Trattandosi di una prestazione non assicurativa se ne é prevista
la concessione a tutti i cittadini degli Stati membri dell'Unione europea
residenti in Italia. In effetti il trattato di Roma (articoli 7, 48 e 51) e
il diritto comunitario (regolamenti CEE del Consiglio n. 1612/68 del 15
ottobre 1968 e n. 1408/71 del 14 giugno 1971, e successive modifiche)
obbligano l'Italia a rispettare il principio della parità di
trattamento a coloro che rientrano nel campo di applicazione ratione
personae
dei regolamenti comunitari e che risiedano in Italia, a condizione che
soddisfino i requisiti previsti dalla legislazione italiana, fatta eccezione
per quello di cittadinanza.
Il carattere non assicurativo della prestazione ed il fatto che essa
venga accordata ad ogni soggetto in età avanzata é alla base
della mancata reversibilità della medesima. Quel carattere, poi,
impone anche il finanziamento per via fiscale.
La scelta del comune come ente erogatore é coerente con le istanze
espresse in sede di discussione sulla riforma delle autonomie volte a
rafforzarne la legittimazione rappresentativa.
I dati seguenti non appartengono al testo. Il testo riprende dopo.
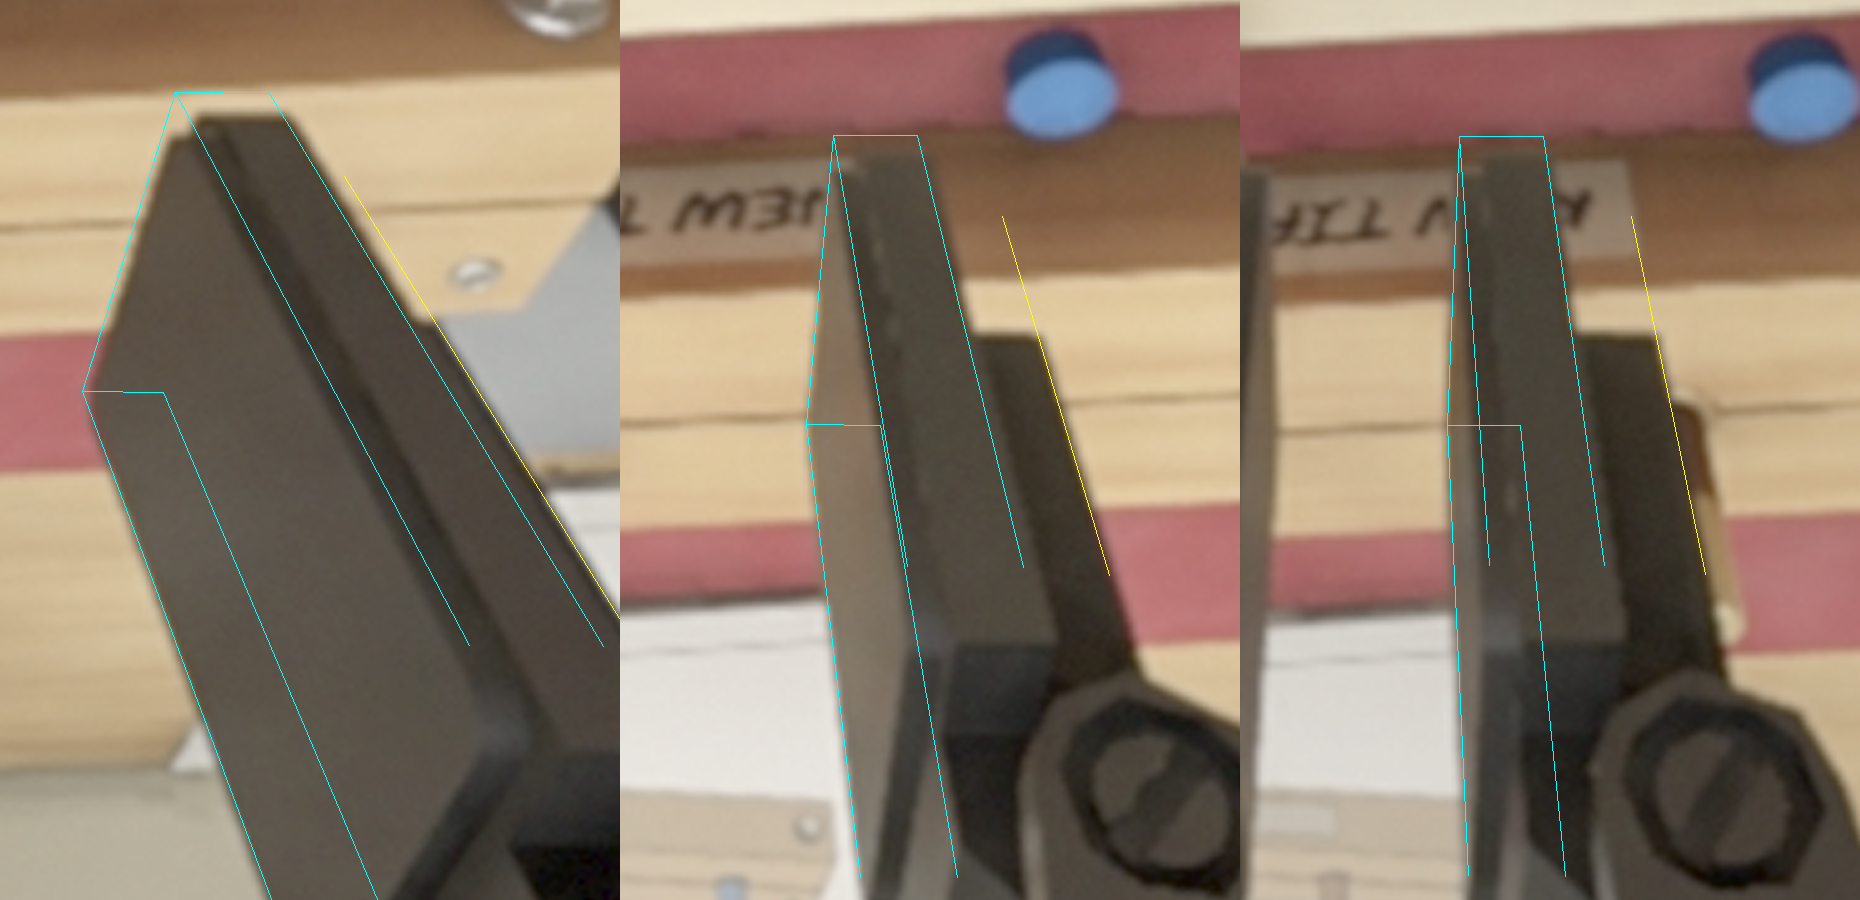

Le modalità di computo del nucleo familiare e dei redditi
valutabili sono le stesse di quelle già presenti nella legge 13
maggio 1988, n. 153 (assegno per il nucleo familiare), e nel decreto
legislativo 30 dicembre 1992, n. 503 (integrazione al minimo della
pensione).
É poi disposta l'estinzione, al compimento del sessantacinquesimo
anno, delle prestazioni assistenziali previgenti destinate a sopperire agli
stessi bisogni ora soddisfatti dall'assegno di base (e dal successivo
assegno di inabilità). In tal modo si avvia una semplificazione dei
trasferimenti monetari, invertendo quella tendenza al particolarismo delle
tutele che ha prosperato nell'attuale mercato elettorale ed ha contribuito a
degradare lo status
di cittadino a quello di sudditanza, quando non di deprivazione. La
semplificazione consente poi un Governo programmato della spesa pubblica,
anche per effetto di una maggiore trasparenza dei trasferimenti stessi.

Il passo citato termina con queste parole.